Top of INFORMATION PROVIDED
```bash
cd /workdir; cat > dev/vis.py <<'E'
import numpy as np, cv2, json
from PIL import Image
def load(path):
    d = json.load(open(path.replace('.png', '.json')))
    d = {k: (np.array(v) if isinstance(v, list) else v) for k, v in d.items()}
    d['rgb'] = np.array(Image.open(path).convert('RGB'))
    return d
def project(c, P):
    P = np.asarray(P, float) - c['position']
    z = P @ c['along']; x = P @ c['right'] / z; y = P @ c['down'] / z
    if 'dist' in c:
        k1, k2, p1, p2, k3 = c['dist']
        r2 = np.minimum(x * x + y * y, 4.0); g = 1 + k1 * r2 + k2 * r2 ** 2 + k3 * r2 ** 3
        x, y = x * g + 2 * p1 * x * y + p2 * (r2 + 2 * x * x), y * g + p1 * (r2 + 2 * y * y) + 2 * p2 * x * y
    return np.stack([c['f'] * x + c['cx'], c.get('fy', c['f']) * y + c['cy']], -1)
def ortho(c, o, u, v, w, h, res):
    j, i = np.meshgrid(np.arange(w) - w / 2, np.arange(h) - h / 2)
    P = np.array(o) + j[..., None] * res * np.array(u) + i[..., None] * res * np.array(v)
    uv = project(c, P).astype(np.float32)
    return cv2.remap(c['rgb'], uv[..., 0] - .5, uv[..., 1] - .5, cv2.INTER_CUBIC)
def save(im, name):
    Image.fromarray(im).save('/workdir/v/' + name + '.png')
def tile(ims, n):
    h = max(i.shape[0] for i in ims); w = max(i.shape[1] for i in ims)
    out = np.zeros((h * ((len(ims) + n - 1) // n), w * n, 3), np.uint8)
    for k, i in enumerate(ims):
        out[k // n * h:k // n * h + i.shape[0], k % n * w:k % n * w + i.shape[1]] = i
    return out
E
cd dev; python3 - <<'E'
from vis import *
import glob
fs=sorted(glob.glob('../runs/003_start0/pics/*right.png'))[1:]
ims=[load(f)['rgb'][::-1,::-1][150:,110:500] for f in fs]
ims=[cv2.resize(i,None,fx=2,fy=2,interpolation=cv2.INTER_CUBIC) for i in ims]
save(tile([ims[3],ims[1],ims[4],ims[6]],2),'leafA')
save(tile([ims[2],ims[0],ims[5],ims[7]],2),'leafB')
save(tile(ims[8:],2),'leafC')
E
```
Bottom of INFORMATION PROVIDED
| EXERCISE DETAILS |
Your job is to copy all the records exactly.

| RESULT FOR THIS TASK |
```bash
cd /workdir; cat > dev/vis.py <<'E'
import numpy as np, cv2, json
from PIL import Image
def load(path):
    d = json.load(open(path.replace('.png', '.json')))
    d = {k: (np.array(v) if isinstance(v, list) else v) for k, v in d.items()}
    d['rgb'] = np.array(Image.open(path).convert('RGB'))
    return d
def project(c, P):
    P = np.asarray(P, float) - c['position']
    z = P @ c['along']; x = P @ c['right'] / z; y = P @ c['down'] / z
    if 'dist' in c:
        k1, k2, p1, p2, k3 = c['dist']
        r2 = np.minimum(x * x + y * y, 4.0); g = 1 + k1 * r2 + k2 * r2 ** 2 + k3 * r2 ** 3
        x, y = x * g + 2 * p1 * x * y + p2 * (r2 + 2 * x * x), y * g + p1 * (r2 + 2 * y * y) + 2 * p2 * x * y
    return np.stack([c['f'] * x + c['cx'], c.get('fy', c['f']) * y + c['cy']], -1)
def ortho(c, o, u, v, w, h, res):
    j, i = np.meshgrid(np.arange(w) - w / 2, np.arange(h) - h / 2)
    P = np.array(o) + j[..., None] * res * np.array(u) + i[..., None] * res * np.array(v)
    uv = project(c, P).astype(np.float32)
    return cv2.remap(c['rgb'], uv[..., 0] - .5, uv[..., 1] - .5, cv2.INTER_CUBIC)
def save(im, name):
    Image.fromarray(im).save('/workdir/v/' + name + '.png')
def tile(ims, n):
    h = max(i.shape[0] for i in ims); w = max(i.shape[1] for i in ims)
    out = np.zeros((h * ((len(ims) + n - 1) // n), w * n, 3), np.uint8)
    for k, i in enumerate(ims):
        out[k // n * h:k // n * h + i.shape[0], k % n * w:k % n * w + i.shape[1]] = i
    return out
E
cd dev; python3 - <<'E'
from vis import *
import glob
fs=sorted(glob.glob('../runs/003_start0/pics/*right.png'))[1:]
ims=[load(f)['rgb'][::-1,::-1][150:,110:500] for f in fs]
ims=[cv2.resize(i,None,fx=2,fy=2,interpolation=cv2.INTER_CUBIC) for i in ims]
save(tile([ims[3],ims[1],ims[4],ims[6]],2),'leafA')
save(tile([ims[2],ims[0],ims[5],ims[7]],2),'leafB')
save(tile(ims[8:],2),'leafC')
E
```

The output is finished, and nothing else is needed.